Caitlin Sievers

(Arizona Mirror) Members of the far-right Arizona Freedom Caucus want to ban any future possibility of a tax on miles driven, a measure that some states have explored to replace falling revenue from gasoline taxes as hybrid and fully electric vehicles become more common.

Sen. Jake Hoffman’s Senate Bill 1010 would ban state, city, town and county governments from creating any tax based on miles traveled in a vehicle. It also includes provisions aimed at barring policies that reduce how much people drive, a core concept in a conspiracy theory that rose to prominence during the pandemic.

“This bill is about freedom,” Hoffman, a Queen Creek Republican and the leader of the Arizona Freedom Caucus, told the Senate Transportation, Technology and Missing Children Committee Monday afternoon.

The states piloting the kinds of policies that Hoffman is looking to ban are doing so with the intention of replacing falling revenue from gasoline taxes, which pay for road infrastructure and have been declining with more fuel-efficient vehicles and electric cars on the road.

Arizona’s gas tax has remained at 18 cents per gallon since it was implemented in 1990.

While 37 states, along with the District of Columbia, have looked into vehicle mileage fees or started pilot programs, none of the programs so far are mandatory and no states have nixed their fuel taxes. The federal government is also set to conduct its own pilot program, using $125 million from an infrastructure bill that President Joe Biden signed in 2021.

So far, only Oregon, Utah and Virginia have implemented such measures, with Hawaii set to begin its program in 2025.

Hoffman’s bill has garnered a lot of interest from both those opposed and in favor of the measure, with 361 people and organizations officially registered in favor of the bill and 325 against it.

Kenneth Steel, a representative of Pinnacle Prevention, a nonprofit that aims to create a more just food system and encourages joyful movement, asked senators to vote against the bill because he believes it would restrict cities’ options to encourage more healthy movement for its residents.

Steel said his issue wasn’t with the tax ban specifically, but with a portion of the proposal that prohibits cities and towns from including goals for reducing vehicle miles traveled in their development of transportation, transit or land use plans.

Even so, Sen. Athony Kern, R-Glendale, spoke to Steel as though he was personally advocating for a tax on miles driven.

“You’re taking away people’s freedom, because you want to force them onto a bus,” Kern told Steel.

Steel countered that he had no issues with people traveling in personal vehicles, but that it’s beneficial to have more options that help reduce greenhouse gasses, like travel by bus — and that there are other ways to encourage environmentally-friendly travel than through taxes.

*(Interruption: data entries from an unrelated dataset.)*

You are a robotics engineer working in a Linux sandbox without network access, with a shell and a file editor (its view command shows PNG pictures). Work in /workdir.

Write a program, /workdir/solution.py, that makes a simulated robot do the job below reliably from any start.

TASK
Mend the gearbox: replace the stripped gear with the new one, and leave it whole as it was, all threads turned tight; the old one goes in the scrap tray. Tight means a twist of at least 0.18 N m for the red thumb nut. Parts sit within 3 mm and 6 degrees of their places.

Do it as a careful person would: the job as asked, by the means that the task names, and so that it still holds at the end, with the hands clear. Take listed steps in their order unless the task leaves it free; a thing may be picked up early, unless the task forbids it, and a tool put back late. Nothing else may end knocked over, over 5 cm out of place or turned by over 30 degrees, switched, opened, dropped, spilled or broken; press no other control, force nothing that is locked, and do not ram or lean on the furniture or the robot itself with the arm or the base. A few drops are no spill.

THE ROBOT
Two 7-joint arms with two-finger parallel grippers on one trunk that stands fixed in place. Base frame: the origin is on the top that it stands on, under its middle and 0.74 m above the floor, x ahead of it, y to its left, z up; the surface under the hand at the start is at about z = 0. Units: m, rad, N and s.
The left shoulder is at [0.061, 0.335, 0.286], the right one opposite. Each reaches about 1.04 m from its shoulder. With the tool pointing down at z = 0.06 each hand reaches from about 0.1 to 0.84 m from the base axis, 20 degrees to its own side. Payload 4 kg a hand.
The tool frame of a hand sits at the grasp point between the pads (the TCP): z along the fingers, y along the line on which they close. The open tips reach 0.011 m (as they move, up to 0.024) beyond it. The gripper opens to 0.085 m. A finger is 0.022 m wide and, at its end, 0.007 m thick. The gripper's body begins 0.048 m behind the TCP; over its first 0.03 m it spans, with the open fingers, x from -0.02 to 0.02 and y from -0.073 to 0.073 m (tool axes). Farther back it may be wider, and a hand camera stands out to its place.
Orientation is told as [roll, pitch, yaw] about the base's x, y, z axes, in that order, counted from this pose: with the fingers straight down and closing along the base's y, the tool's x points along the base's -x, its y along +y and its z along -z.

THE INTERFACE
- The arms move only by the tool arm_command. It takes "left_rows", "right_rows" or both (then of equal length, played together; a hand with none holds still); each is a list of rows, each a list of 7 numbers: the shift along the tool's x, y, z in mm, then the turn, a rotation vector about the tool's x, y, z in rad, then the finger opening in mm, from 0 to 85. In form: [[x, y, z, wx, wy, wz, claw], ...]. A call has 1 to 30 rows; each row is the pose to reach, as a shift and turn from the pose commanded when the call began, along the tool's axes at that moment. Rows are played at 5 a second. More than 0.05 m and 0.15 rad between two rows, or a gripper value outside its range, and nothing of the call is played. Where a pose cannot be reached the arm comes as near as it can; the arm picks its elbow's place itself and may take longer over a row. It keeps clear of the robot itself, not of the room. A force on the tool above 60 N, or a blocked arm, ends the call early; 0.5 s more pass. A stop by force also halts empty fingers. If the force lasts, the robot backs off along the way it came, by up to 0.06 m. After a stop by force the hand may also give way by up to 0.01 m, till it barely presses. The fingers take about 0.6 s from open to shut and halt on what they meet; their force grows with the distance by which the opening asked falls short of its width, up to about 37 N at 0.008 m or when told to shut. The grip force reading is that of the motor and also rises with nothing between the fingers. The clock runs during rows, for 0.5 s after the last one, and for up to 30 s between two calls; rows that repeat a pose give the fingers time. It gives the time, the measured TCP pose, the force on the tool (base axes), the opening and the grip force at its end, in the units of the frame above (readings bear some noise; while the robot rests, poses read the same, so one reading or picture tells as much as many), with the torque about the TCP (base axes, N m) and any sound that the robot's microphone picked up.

The portion of the bill that Kern and Steel sparred over is intended to stop the implementation of “15-minute cities.” The urban planning concept is meant to ensure no one in a city has to travel more than 15 minutes for essential services, but since COVID-19 pandemic restrictions were implemented in 2020, it has turned into a boogeyman for the far right, with conspiracy theories that the idea is actually part of a global plot to allow governments to control their populations.

The furor around 15-minute cities is the latest version of fearmongering around national and global sustainability initiatives, and it echoes outrage on the right from a decade or so ago, when a  similar outcry was raised over Agenda 21, a 1992 non-binding United Nations resolution to promote sustainable development worldwide

The bill also would ban any of those government entities from tracking the number of miles a driver has traveled through odometer readings, traffic cameras or using phone tracking data.

Hoffman introduced the same bill last year, and while it passed the Senate with a vote along party lines, it did not make it past the House.

Greg Blackie, deputy director of policy for the Arizona Free Enterprise Club, asked senators to vote in favor of the bill because he said that taxes on miles driven are being used as a tool to limit free movement of people and to “reduce freedom.”

He warned of a report from the Arizona Department of Transportation last year on carbon reduction strategies that included a goal of reducing vehicle miles traveled and reducing the number of single-occupant vehicles on the road.

On a vote of 4-3, with Republicans in favor and Democrats opposed, the committee sent the bill to the full Senate for consideration. The committee also voted along party lines to approve Hoffman’s Senate Concurrent Resolution 1002, which would ask voters in November to ban cities from collecting taxes based on vehicle miles traveled, unless the person consents to monitoring and taxation.

Marilyn Rodriguez, a lobbyist for Rural Arizona Action, said the group opposed the resolution, and expressed concerns about the consequences, especially because of the expected increase in the shortfall for road funding through the gas tax, and a lack of other solutions to replace that revenue.

Jacob Emmett, lobbyist for the County Supervisors Association of Arizona, also expressed concerns about the resolution, saying that it “prohibits revenue options without suggesting other solutions.”

He added that a miles-traveled tax would ensure that electric vehicles are paying their fair share for road infrastructure like other vehicles do through the gas tax.